For help navigating probate procedures or to plan your estate to prevent your heirs from ever needing to learn about probate firsthand, call our office at (815) 436-1996 for an appointment.  ©2012 Gruber Law Office

Tuesday, October 30, 2012

How Much Today? How About Tomorrow?

As the person named to be executor of his mother’s Will, Jack is making a list of her assets after her death.  Later, he will get a taxpayer identification number for the estate - for income taxes and also possibly for another, less common, tax – the estate or inheritance tax, often called the death tax in political debates.

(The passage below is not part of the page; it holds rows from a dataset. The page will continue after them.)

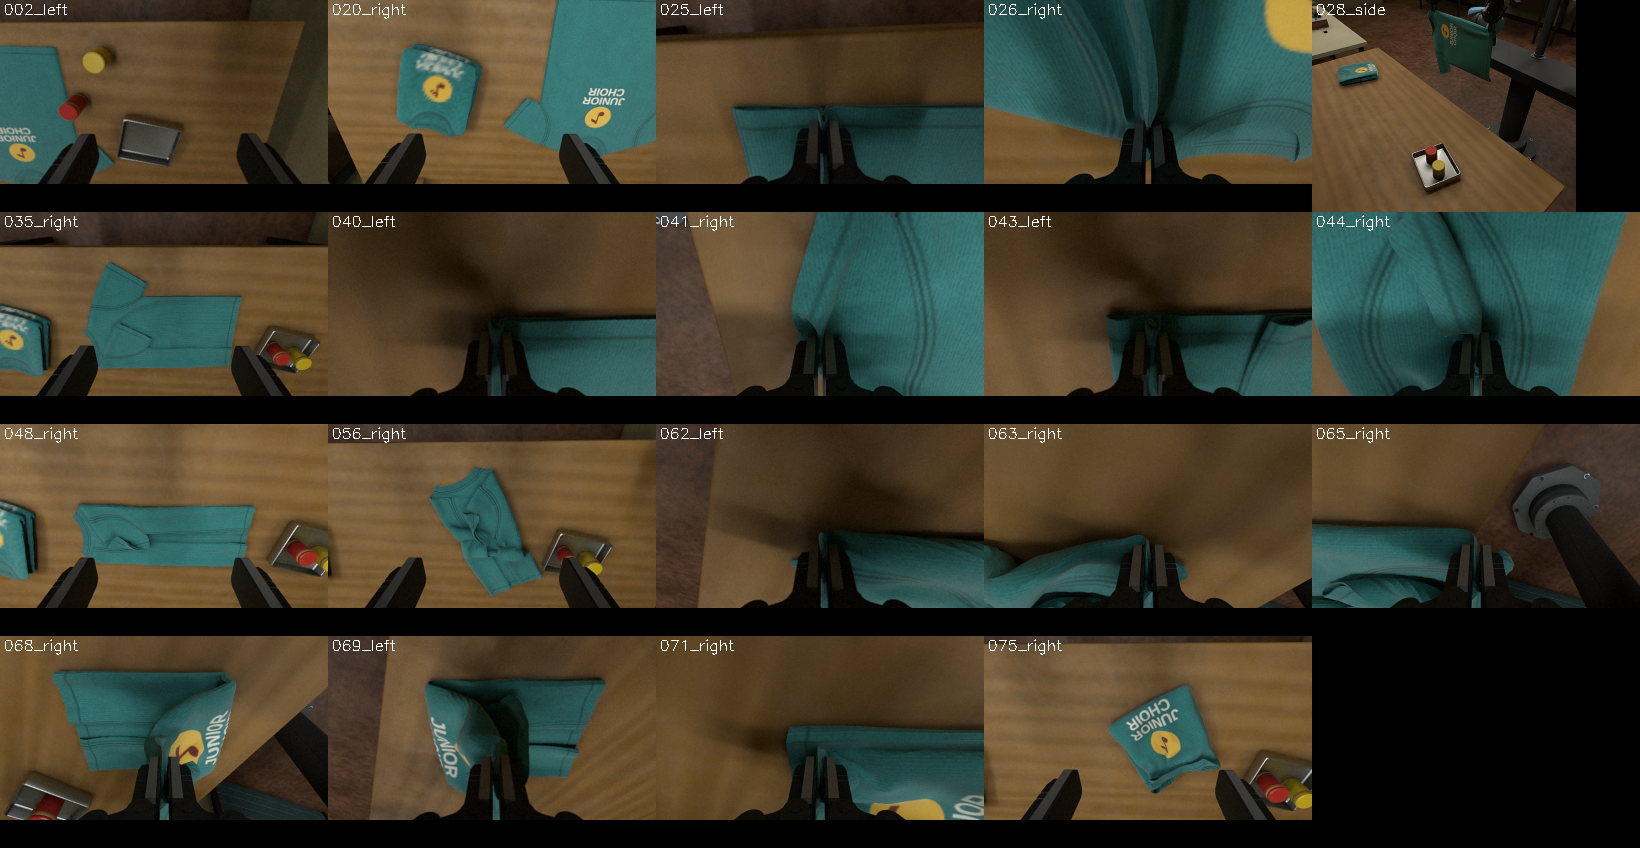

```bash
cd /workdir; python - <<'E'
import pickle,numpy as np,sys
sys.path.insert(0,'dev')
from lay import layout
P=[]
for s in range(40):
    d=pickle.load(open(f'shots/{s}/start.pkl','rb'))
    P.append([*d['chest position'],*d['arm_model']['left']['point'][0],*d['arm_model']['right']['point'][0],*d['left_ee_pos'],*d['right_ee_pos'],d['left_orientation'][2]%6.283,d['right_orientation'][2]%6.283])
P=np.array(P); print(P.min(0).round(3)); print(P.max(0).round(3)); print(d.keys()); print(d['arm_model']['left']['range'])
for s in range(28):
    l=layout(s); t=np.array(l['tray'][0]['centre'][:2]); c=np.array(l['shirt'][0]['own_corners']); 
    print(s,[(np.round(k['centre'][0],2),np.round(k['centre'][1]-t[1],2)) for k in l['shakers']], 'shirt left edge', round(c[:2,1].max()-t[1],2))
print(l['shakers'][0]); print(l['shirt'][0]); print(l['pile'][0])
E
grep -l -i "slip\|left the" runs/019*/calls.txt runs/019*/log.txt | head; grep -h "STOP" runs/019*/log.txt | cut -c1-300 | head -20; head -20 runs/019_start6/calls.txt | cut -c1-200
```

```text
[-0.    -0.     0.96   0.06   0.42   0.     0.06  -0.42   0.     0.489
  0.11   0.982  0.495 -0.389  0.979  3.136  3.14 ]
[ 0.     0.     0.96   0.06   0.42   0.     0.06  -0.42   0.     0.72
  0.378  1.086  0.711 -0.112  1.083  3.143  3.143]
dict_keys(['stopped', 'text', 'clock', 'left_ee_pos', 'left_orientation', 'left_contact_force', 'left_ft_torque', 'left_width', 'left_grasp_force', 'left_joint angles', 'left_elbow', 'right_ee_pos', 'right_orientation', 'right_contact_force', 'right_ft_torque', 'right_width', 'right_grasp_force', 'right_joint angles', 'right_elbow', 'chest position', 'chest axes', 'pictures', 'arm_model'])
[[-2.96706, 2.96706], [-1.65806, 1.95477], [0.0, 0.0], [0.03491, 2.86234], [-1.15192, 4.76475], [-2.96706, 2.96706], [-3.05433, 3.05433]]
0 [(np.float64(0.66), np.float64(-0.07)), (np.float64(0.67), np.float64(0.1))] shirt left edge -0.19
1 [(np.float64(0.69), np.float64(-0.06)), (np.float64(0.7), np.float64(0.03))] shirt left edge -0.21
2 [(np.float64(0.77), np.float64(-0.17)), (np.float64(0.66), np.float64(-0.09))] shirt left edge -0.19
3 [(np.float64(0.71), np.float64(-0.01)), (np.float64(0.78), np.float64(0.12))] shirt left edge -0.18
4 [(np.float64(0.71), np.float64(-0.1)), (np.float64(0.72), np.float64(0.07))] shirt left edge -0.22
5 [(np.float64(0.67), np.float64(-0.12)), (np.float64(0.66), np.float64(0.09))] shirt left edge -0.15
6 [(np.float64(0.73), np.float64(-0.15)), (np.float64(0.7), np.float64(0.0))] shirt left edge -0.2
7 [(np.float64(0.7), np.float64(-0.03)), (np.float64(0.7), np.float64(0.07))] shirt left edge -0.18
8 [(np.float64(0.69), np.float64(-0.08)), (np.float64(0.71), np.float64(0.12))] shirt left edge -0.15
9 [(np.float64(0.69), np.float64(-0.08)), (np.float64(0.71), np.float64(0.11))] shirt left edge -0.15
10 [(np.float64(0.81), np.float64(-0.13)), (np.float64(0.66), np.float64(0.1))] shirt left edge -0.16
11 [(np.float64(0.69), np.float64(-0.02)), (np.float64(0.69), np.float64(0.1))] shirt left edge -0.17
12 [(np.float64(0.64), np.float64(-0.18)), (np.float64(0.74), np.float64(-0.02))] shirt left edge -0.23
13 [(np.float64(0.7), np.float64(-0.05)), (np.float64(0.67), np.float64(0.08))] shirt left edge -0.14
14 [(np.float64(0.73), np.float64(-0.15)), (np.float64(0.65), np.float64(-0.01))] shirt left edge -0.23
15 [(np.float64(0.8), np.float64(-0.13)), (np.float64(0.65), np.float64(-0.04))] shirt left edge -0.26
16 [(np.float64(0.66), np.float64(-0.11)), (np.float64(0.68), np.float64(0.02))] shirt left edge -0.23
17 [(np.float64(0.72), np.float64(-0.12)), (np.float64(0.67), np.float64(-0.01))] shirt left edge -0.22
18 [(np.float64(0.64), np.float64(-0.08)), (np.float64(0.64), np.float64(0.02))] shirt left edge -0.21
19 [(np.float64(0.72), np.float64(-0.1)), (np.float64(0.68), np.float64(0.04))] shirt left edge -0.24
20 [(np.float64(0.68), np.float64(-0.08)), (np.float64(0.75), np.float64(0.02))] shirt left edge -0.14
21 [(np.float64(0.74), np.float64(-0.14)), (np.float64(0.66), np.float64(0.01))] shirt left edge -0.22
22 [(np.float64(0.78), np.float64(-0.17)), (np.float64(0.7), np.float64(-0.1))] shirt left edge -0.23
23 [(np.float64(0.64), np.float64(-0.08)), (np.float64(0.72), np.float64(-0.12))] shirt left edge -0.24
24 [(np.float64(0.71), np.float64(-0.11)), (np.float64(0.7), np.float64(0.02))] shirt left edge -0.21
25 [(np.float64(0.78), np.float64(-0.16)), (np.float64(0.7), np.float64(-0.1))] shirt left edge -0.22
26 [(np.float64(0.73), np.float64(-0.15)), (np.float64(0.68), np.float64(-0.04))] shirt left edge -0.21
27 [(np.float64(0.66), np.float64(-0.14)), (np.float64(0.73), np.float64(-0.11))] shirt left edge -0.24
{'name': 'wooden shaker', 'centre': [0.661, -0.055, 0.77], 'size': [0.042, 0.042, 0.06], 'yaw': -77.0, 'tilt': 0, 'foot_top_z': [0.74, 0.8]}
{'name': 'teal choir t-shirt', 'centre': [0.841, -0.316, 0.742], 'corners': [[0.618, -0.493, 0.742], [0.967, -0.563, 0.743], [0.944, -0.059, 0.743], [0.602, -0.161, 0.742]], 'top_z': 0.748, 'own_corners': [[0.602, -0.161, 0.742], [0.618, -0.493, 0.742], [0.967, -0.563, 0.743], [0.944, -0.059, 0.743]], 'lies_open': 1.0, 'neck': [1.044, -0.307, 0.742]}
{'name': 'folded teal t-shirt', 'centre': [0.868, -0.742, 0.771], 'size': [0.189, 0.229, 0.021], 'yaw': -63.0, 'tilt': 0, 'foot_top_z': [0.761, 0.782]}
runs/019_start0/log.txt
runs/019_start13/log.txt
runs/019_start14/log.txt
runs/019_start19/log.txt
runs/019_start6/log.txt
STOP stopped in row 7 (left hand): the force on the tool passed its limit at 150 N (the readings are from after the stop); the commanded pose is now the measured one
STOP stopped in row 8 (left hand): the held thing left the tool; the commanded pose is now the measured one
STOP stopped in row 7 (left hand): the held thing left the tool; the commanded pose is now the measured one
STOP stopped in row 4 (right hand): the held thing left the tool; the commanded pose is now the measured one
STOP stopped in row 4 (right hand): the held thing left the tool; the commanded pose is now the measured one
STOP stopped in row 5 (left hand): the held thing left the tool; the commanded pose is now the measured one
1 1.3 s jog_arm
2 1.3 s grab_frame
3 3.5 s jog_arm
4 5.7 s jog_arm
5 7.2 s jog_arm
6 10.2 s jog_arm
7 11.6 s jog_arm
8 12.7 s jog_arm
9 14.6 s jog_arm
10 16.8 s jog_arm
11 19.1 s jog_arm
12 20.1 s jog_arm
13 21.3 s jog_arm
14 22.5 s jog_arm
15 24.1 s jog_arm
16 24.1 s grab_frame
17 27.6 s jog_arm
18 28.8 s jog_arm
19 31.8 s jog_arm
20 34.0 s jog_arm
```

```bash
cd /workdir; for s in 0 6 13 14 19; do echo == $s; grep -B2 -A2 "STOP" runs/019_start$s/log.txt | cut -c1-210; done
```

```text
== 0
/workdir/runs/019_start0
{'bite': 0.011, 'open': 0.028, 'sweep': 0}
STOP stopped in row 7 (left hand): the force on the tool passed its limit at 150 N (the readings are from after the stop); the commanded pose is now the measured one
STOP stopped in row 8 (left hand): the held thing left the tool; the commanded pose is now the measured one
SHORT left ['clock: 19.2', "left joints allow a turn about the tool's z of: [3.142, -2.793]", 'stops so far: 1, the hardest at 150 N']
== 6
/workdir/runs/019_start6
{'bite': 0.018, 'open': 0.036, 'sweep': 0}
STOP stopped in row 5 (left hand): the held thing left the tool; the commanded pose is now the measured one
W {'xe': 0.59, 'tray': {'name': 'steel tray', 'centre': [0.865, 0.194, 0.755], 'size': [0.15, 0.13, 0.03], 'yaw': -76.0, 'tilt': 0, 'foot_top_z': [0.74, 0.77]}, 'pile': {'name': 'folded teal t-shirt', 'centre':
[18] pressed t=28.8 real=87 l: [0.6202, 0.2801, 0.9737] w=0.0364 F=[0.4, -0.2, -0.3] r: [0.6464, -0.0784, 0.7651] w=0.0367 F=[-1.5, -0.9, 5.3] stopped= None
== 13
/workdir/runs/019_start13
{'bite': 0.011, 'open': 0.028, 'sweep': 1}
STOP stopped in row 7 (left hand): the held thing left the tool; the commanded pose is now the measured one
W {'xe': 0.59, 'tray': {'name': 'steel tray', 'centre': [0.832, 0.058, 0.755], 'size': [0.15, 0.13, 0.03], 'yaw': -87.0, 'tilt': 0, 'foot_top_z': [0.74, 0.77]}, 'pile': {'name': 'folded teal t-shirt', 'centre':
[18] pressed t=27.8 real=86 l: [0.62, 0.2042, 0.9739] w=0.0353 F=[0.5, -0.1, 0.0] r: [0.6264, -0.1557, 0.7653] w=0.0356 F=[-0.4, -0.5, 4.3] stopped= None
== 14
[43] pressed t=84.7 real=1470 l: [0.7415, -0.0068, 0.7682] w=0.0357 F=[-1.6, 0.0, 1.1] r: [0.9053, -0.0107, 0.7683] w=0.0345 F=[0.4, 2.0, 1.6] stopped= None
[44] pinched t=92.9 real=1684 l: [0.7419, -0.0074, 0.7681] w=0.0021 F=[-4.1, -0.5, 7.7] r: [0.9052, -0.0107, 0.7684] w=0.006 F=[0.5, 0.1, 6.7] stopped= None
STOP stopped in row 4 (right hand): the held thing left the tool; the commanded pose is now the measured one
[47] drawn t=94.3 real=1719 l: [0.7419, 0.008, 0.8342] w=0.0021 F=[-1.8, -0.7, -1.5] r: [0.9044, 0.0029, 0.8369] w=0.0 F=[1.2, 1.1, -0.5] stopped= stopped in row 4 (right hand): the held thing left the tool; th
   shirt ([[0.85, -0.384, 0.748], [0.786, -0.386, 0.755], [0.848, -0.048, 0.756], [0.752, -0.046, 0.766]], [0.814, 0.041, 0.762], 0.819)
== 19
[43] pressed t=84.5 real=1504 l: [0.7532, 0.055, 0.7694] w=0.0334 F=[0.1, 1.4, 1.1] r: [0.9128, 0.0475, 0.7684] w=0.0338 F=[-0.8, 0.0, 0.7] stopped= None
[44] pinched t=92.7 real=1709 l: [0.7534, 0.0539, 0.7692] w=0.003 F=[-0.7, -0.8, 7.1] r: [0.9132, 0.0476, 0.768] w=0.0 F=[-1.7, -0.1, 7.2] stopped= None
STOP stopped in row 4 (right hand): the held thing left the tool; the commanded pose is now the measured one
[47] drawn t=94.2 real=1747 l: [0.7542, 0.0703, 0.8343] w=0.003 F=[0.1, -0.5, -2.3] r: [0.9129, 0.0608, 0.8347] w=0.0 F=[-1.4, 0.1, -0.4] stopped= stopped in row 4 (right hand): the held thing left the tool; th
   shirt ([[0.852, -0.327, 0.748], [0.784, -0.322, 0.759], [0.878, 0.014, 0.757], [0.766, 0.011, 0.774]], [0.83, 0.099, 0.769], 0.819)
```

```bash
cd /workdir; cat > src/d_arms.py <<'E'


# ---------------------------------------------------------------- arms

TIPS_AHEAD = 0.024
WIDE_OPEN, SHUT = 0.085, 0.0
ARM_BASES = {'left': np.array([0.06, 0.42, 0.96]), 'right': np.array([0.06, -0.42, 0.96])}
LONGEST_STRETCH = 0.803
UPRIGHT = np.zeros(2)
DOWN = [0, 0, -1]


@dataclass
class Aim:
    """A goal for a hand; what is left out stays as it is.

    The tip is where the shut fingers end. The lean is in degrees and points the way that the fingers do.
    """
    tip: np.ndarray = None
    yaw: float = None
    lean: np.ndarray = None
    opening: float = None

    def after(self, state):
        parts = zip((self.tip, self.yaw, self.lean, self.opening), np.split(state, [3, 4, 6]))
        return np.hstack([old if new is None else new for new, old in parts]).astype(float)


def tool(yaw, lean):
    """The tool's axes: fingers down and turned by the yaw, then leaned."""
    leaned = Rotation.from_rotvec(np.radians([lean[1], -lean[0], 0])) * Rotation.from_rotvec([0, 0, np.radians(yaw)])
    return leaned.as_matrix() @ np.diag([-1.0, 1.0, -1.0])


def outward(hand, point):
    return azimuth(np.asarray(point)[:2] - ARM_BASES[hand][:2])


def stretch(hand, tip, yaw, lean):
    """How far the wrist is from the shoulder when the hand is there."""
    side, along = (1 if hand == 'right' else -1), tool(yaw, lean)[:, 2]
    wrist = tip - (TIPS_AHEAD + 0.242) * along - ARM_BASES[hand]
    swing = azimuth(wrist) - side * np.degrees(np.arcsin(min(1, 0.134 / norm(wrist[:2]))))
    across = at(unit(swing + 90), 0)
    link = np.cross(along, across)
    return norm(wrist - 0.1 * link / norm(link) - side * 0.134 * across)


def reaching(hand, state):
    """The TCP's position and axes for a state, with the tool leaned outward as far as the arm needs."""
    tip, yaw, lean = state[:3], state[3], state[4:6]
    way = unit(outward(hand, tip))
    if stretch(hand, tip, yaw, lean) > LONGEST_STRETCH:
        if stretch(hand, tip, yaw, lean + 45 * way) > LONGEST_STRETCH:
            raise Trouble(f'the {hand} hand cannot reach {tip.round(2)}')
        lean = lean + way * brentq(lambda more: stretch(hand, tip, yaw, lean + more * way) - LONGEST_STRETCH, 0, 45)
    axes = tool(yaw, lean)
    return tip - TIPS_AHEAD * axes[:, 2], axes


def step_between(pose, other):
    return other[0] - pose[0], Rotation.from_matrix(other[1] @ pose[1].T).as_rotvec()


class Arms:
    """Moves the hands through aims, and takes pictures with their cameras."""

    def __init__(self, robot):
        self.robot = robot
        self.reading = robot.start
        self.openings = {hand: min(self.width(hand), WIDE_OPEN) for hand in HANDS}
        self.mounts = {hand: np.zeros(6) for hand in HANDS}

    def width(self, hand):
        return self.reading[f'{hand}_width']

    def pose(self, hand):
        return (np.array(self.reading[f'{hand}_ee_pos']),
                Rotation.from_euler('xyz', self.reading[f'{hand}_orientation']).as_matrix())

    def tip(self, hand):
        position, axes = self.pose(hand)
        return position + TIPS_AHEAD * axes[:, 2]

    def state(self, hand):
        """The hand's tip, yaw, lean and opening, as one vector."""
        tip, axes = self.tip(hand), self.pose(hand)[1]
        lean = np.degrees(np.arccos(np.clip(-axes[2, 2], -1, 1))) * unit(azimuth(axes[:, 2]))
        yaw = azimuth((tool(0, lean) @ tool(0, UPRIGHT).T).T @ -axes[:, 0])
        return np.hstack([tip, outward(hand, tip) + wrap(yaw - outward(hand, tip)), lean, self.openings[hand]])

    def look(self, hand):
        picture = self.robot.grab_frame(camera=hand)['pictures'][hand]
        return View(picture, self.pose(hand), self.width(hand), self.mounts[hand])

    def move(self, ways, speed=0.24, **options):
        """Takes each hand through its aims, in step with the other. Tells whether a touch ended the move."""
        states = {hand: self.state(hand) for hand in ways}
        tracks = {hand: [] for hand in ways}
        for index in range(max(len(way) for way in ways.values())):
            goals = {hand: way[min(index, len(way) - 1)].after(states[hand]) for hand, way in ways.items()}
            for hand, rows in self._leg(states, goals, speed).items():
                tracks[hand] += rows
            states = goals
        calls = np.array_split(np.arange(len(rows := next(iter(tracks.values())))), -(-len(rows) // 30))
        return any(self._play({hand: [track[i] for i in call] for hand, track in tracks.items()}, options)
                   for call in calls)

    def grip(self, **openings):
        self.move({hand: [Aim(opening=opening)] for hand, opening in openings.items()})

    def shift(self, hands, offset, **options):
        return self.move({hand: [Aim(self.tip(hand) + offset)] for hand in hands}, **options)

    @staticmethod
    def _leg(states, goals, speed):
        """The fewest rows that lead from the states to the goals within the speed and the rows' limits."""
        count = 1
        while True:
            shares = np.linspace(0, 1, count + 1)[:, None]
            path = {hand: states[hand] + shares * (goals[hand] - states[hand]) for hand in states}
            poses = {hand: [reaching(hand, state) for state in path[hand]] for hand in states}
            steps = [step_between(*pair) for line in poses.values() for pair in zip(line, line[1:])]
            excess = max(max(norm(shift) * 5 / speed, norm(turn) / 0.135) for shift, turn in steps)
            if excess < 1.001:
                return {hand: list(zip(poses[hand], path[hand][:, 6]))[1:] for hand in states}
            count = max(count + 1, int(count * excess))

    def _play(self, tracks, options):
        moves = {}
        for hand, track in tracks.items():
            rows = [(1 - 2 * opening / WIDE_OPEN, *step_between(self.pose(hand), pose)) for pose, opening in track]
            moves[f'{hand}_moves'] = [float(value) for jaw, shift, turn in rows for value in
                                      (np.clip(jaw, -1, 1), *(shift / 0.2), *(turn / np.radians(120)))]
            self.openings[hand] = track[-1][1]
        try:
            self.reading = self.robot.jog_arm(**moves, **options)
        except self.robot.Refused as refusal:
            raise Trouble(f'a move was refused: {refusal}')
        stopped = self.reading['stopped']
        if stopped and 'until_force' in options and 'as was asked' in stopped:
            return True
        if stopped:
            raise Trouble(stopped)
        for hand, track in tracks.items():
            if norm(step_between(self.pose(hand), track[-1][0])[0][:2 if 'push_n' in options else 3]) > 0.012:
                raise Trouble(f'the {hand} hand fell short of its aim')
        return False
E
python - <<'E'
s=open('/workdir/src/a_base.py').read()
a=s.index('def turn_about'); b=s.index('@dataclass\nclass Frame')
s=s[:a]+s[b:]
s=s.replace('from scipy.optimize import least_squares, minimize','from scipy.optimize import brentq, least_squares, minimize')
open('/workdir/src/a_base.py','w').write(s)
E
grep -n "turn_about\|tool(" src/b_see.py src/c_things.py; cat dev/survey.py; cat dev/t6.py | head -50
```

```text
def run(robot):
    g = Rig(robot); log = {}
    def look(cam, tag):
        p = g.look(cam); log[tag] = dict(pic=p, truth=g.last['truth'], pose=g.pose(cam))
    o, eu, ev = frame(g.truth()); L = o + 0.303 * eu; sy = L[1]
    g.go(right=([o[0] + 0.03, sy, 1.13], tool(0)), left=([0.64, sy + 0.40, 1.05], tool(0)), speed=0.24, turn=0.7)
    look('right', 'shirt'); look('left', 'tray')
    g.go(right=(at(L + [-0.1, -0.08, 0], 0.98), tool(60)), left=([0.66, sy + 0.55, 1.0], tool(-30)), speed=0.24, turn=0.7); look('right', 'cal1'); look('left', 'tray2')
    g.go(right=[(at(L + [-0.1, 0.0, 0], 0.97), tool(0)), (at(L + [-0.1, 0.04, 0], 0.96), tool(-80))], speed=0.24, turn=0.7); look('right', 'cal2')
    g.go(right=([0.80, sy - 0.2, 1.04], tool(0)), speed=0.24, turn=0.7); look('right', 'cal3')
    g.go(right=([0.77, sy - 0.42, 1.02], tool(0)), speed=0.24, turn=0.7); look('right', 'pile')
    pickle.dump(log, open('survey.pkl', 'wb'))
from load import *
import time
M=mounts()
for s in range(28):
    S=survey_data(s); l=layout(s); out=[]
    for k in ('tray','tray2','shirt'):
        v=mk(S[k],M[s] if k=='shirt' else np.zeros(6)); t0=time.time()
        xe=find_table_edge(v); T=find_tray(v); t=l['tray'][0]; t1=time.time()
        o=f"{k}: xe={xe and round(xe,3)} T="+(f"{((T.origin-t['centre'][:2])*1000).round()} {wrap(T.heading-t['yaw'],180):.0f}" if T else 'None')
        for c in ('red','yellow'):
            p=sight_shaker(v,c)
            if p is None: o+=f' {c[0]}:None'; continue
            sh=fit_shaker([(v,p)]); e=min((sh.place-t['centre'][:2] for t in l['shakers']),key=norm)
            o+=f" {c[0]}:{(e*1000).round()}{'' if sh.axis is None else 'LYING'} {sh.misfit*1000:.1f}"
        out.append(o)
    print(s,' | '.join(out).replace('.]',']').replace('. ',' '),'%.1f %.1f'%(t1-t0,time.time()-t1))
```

Jack must find out whether he needs to file an inheritance tax return.  Fortunately, because his mother died in 2012, he will not have to file that complex tax return so long as all her assets add up to less than $5 million, which Jack says he can guarantee.  Illinois’ 2012 inheritance tax uses $2 million as the minimum number. 

Jack should count himself ‘lucky’ to have those $5 and $2 million limits to think about.  Because, as crazy as it sounds, if his mother were to die next year instead, federal and Illinois estate taxes would be due if her assets were worth over just $1 million, which is not so rare.  

Why?  Unless Congress acts to change the limit, the higher exemption amounts will expire at the end of the year.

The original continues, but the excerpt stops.